Let me cut&paste an old method that uses a comma as a delimter
CREATE TABLE InputStrings
(keycol CHAR(10) NOT NULL PRIMARY KEY,
input_string VARCHAR(255) NOT NULL);
INSERT INTO InputStrings VALUES ('first', '12,34,567,896');
INSERT INTO InputStrings VALUES ('second', '312,534,997,896');
etc.
This will be the table that gets the outputs, in the form of the
original key column and one parameter per row.
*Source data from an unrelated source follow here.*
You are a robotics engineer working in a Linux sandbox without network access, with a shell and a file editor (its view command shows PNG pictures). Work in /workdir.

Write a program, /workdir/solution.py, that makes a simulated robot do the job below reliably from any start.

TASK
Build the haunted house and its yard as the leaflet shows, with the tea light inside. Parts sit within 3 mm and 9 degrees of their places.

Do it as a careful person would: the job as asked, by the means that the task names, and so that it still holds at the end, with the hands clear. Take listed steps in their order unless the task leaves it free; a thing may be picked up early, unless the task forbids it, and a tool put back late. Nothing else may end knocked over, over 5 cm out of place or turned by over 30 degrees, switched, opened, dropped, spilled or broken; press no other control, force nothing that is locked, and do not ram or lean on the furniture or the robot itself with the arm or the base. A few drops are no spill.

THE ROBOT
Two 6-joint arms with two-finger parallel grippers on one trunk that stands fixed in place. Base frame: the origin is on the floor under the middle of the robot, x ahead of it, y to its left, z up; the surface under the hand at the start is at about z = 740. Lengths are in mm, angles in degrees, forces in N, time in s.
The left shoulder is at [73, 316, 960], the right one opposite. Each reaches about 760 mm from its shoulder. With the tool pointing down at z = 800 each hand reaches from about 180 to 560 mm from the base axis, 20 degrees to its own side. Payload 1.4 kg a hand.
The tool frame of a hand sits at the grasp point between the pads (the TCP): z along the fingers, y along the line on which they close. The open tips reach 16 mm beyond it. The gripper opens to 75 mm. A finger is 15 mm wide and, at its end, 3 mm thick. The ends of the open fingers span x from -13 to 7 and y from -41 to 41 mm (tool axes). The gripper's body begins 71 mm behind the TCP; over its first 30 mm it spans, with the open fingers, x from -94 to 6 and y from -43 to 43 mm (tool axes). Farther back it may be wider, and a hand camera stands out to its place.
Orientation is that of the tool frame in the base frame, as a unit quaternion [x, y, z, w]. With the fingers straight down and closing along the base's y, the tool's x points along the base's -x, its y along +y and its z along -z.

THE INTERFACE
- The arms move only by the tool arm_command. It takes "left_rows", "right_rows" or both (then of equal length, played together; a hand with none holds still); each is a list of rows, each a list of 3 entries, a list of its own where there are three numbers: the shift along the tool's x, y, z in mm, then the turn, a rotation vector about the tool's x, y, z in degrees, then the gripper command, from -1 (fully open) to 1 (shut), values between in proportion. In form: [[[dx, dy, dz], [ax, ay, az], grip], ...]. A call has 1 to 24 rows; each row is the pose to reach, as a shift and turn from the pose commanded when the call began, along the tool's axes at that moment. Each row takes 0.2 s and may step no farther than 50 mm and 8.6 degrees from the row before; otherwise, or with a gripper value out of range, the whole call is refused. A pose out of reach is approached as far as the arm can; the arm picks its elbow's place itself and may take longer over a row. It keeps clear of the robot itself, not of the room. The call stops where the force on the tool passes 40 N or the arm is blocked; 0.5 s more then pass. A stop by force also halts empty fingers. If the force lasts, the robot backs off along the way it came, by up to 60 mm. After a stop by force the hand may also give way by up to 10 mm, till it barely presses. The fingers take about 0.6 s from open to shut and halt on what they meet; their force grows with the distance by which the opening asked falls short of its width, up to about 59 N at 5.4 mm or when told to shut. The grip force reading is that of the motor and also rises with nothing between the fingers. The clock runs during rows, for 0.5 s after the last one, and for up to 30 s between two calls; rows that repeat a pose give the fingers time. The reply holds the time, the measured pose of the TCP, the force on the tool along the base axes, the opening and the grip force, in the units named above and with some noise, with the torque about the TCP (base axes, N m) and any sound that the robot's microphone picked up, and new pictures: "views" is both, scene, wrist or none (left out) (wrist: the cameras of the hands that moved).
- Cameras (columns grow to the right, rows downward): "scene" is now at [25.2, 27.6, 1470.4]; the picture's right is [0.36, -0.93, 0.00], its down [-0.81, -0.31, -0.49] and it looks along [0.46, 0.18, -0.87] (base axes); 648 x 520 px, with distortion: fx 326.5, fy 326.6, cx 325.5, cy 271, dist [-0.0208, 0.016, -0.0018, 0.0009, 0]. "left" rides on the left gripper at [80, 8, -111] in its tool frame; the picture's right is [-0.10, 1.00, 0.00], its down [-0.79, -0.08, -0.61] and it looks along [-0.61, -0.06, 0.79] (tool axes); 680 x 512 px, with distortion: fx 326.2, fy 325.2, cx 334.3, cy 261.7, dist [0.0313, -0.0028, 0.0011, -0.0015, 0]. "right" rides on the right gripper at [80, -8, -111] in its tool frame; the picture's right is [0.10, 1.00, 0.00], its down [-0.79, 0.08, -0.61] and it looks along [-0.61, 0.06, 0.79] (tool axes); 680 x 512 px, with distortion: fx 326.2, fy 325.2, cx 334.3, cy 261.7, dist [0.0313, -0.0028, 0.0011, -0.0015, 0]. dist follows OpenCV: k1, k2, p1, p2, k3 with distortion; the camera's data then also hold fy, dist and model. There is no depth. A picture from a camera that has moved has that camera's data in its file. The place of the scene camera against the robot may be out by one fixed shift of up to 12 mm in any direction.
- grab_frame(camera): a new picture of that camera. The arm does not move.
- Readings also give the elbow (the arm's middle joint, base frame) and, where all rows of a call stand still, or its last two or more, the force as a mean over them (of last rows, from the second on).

It makes life easier if the lists in the input strings start and end
with a comma. You will need a table of sequential numbers -- a
standard SQL programming trick, Now, the query,
CREATE VIEW ParmList (keycol, place, parm)
AS
SELECT keycol,
COUNT(S2.seq), -- reverse order
SUBSTRING (I1.input_string
FROM S1.seq
FOR MIN(S2.seq) - S1.seq -1)
FROM InputStrings AS I1, Sequence AS S1, Sequence AS S2
WHERE SUBSTRING (',' + I1.input_string + ',', S1.seq, 1) = ','
AND SUBSTRING (',' + I1.input_string + ',', S2.seq, 1) = ','
AND S1.seq < S2.seq
GROUP BY I1.keycol, I1.input_string, S1.seq;
The S1 and S2 copies of Sequence are used to locate bracketing pairs
of commas, and the entire set of substrings located between them is
extracted and cast as integers in one non-procedural step. The trick
is to be sure that the right hand comma of the bracketing pair is the
closest one to the first comma. The relative position of each element
in the list is given by the value of "place", but it does a count down
so you can plan horizontal placement in columns.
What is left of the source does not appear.